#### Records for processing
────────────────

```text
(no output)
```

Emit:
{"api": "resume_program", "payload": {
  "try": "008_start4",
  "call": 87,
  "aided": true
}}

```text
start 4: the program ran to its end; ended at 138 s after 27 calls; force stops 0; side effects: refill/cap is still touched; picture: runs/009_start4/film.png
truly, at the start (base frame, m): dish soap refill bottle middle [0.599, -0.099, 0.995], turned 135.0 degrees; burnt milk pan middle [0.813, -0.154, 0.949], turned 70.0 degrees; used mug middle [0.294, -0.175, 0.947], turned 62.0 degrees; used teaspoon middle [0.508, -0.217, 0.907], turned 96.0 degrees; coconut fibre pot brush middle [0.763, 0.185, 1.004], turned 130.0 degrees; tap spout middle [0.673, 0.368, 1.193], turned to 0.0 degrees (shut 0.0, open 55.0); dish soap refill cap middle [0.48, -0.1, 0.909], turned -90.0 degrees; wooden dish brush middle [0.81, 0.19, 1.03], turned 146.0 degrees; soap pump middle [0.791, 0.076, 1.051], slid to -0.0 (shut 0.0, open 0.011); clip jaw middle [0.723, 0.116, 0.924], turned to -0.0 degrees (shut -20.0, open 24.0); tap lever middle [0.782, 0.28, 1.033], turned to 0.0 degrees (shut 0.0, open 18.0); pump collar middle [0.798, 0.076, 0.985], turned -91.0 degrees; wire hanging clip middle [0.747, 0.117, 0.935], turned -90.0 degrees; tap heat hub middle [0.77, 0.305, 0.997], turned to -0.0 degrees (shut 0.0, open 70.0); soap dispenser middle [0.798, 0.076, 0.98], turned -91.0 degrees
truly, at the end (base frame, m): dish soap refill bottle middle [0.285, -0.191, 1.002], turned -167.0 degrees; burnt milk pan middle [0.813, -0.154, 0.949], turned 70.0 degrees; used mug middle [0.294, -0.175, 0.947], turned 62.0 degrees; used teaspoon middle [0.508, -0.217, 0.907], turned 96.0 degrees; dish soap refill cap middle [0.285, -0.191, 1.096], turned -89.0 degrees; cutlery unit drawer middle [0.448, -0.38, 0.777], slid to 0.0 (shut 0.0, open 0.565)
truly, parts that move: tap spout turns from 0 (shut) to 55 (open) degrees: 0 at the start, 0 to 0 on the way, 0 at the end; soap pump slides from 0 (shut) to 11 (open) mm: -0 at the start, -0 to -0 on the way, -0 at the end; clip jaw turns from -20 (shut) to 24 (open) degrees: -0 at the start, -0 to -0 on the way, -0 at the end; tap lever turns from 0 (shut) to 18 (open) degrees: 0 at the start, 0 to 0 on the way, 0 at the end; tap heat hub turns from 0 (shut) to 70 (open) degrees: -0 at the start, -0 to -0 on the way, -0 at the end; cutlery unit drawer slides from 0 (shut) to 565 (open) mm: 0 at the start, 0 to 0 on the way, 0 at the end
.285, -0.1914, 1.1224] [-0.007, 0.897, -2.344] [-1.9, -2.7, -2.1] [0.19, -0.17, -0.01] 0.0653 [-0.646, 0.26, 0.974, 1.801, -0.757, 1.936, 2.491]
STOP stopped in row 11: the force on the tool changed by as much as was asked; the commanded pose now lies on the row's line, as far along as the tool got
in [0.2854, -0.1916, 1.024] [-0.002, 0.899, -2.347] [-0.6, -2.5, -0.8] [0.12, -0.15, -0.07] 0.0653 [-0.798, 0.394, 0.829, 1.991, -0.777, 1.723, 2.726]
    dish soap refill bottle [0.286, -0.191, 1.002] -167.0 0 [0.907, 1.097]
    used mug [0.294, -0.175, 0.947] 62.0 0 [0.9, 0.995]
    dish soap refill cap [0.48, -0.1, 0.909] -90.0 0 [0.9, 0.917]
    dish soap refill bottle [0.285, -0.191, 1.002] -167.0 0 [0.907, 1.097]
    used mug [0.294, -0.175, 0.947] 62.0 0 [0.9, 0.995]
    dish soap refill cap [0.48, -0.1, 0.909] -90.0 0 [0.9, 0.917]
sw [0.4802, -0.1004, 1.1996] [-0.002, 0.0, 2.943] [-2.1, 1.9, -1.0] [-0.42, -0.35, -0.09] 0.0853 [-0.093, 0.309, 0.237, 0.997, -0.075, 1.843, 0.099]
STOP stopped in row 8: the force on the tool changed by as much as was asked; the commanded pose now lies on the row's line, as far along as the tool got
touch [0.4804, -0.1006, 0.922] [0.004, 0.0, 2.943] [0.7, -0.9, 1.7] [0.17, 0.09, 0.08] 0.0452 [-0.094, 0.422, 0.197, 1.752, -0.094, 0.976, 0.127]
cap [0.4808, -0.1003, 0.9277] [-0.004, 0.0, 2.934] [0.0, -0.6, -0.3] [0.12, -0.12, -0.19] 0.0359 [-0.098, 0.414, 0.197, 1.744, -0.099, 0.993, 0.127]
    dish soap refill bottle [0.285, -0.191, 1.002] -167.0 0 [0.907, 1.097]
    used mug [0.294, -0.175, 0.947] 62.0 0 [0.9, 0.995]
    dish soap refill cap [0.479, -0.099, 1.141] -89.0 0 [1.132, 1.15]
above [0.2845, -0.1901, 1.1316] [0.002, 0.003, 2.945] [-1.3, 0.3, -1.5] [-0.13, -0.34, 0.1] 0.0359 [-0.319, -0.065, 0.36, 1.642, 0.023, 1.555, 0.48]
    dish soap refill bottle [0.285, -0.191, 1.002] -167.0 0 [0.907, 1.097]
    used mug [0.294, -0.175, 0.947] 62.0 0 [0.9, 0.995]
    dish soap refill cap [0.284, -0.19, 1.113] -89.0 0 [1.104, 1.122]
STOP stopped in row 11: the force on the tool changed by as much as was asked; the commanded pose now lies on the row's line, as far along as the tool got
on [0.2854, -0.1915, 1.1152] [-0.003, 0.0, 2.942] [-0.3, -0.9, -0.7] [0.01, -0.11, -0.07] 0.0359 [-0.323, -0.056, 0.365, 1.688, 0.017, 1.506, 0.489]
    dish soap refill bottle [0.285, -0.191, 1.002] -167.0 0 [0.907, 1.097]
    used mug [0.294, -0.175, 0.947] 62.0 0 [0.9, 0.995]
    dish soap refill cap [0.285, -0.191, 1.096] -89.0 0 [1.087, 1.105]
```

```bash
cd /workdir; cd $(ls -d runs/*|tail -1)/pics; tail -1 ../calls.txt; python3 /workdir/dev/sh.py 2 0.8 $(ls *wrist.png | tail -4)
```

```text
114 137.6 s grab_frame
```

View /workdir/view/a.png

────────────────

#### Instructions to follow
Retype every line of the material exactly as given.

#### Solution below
```text
(no output)
```

Emit:
{"api": "resume_program", "payload": {
  "try": "008_start4",
  "call": 87,
  "aided": true
}}

```text
start 4: the program ran to its end; ended at 138 s after 27 calls; force stops 0; side effects: refill/cap is still touched; picture: runs/009_start4/film.png
truly, at the start (base frame, m): dish soap refill bottle middle [0.599, -0.099, 0.995], turned 135.0 degrees; burnt milk pan middle [0.813, -0.154, 0.949], turned 70.0 degrees; used mug middle [0.294, -0.175, 0.947], turned 62.0 degrees; used teaspoon middle [0.508, -0.217, 0.907], turned 96.0 degrees; coconut fibre pot brush middle [0.763, 0.185, 1.004], turned 130.0 degrees; tap spout middle [0.673, 0.368, 1.193], turned to 0.0 degrees (shut 0.0, open 55.0); dish soap refill cap middle [0.48, -0.1, 0.909], turned -90.0 degrees; wooden dish brush middle [0.81, 0.19, 1.03], turned 146.0 degrees; soap pump middle [0.791, 0.076, 1.051], slid to -0.0 (shut 0.0, open 0.011); clip jaw middle [0.723, 0.116, 0.924], turned to -0.0 degrees (shut -20.0, open 24.0); tap lever middle [0.782, 0.28, 1.033], turned to 0.0 degrees (shut 0.0, open 18.0); pump collar middle [0.798, 0.076, 0.985], turned -91.0 degrees; wire hanging clip middle [0.747, 0.117, 0.935], turned -90.0 degrees; tap heat hub middle [0.77, 0.305, 0.997], turned to -0.0 degrees (shut 0.0, open 70.0); soap dispenser middle [0.798, 0.076, 0.98], turned -91.0 degrees
truly, at the end (base frame, m): dish soap refill bottle middle [0.285, -0.191, 1.002], turned -167.0 degrees; burnt milk pan middle [0.813, -0.154, 0.949], turned 70.0 degrees; used mug middle [0.294, -0.175, 0.947], turned 62.0 degrees; used teaspoon middle [0.508, -0.217, 0.907], turned 96.0 degrees; dish soap refill cap middle [0.285, -0.191, 1.096], turned -89.0 degrees; cutlery unit drawer middle [0.448, -0.38, 0.777], slid to 0.0 (shut 0.0, open 0.565)
truly, parts that move: tap spout turns from 0 (shut) to 55 (open) degrees: 0 at the start, 0 to 0 on the way, 0 at the end; soap pump slides from 0 (shut) to 11 (open) mm: -0 at the start, -0 to -0 on the way, -0 at the end; clip jaw turns from -20 (shut) to 24 (open) degrees: -0 at the start, -0 to -0 on the way, -0 at the end; tap lever turns from 0 (shut) to 18 (open) degrees: 0 at the start, 0 to 0 on the way, 0 at the end; tap heat hub turns from 0 (shut) to 70 (open) degrees: -0 at the start, -0 to -0 on the way, -0 at the end; cutlery unit drawer slides from 0 (shut) to 565 (open) mm: 0 at the start, 0 to 0 on the way, 0 at the end
.285, -0.1914, 1.1224] [-0.007, 0.897, -2.344] [-1.9, -2.7, -2.1] [0.19, -0.17, -0.01] 0.0653 [-0.646, 0.26, 0.974, 1.801, -0.757, 1.936, 2.491]
STOP stopped in row 11: the force on the tool changed by as much as was asked; the commanded pose now lies on the row's line, as far along as the tool got
in [0.2854, -0.1916, 1.024] [-0.002, 0.899, -2.347] [-0.6, -2.5, -0.8] [0.12, -0.15, -0.07] 0.0653 [-0.798, 0.394, 0.829, 1.991, -0.777, 1.723, 2.726]
    dish soap refill bottle [0.286, -0.191, 1.002] -167.0 0 [0.907, 1.097]
    used mug [0.294, -0.175, 0.947] 62.0 0 [0.9, 0.995]
    dish soap refill cap [0.48, -0.1, 0.909] -90.0 0 [0.9, 0.917]
    dish soap refill bottle [0.285, -0.191, 1.002] -167.0 0 [0.907, 1.097]
    used mug [0.294, -0.175, 0.947] 62.0 0 [0.9, 0.995]
    dish soap refill cap [0.48, -0.1, 0.909] -90.0 0 [0.9, 0.917]
sw [0.4802, -0.1004, 1.1996] [-0.002, 0.0, 2.943] [-2.1, 1.9, -1.0] [-0.42, -0.35, -0.09] 0.0853 [-0.093, 0.309, 0.237, 0.997, -0.075, 1.843, 0.099]
STOP stopped in row 8: the force on the tool changed by as much as was asked; the commanded pose now lies on the row's line, as far along as the tool got
touch [0.4804, -0.1006, 0.922] [0.004, 0.0, 2.943] [0.7, -0.9, 1.7] [0.17, 0.09, 0.08] 0.0452 [-0.094, 0.422, 0.197, 1.752, -0.094, 0.976, 0.127]
cap [0.4808, -0.1003, 0.9277] [-0.004, 0.0, 2.934] [0.0, -0.6, -0.3] [0.12, -0.12, -0.19] 0.0359 [-0.098, 0.414, 0.197, 1.744, -0.099, 0.993, 0.127]
    dish soap refill bottle [0.285, -0.191, 1.002] -167.0 0 [0.907, 1.097]
    used mug [0.294, -0.175, 0.947] 62.0 0 [0.9, 0.995]
    dish soap refill cap [0.479, -0.099, 1.141] -89.0 0 [1.132, 1.15]
above [0.2845, -0.1901, 1.1316] [0.002, 0.003, 2.945] [-1.3, 0.3, -1.5] [-0.13, -0.34, 0.1] 0.0359 [-0.319, -0.065, 0.36, 1.642, 0.023, 1.555, 0.48]
    dish soap refill bottle [0.285, -0.191, 1.002] -167.0 0 [0.907, 1.097]
    used mug [0.294, -0.175, 0.947] 62.0 0 [0.9, 0.995]
    dish soap refill cap [0.284, -0.19, 1.113] -89.0 0 [1.104, 1.122]
STOP stopped in row 11: the force on the tool changed by as much as was asked; the commanded pose now lies on the row's line, as far along as the tool got
on [0.2854, -0.1915, 1.1152] [-0.003, 0.0, 2.942] [-0.3, -0.9, -0.7] [0.01, -0.11, -0.07] 0.0359 [-0.323, -0.056, 0.365, 1.688, 0.017, 1.506, 0.489]
    dish soap refill bottle [0.285, -0.191, 1.002] -167.0 0 [0.907, 1.097]
    used mug [0.294, -0.175, 0.947] 62.0 0 [0.9, 0.995]
    dish soap refill cap [0.285, -0.191, 1.096] -89.0 0 [1.087, 1.105]
```

```bash
cd /workdir; cd $(ls -d runs/*|tail -1)/pics; tail -1 ../calls.txt; python3 /workdir/dev/sh.py 2 0.8 $(ls *wrist.png | tail -4)
```

```text
114 137.6 s grab_frame
```

View /workdir/view/a.png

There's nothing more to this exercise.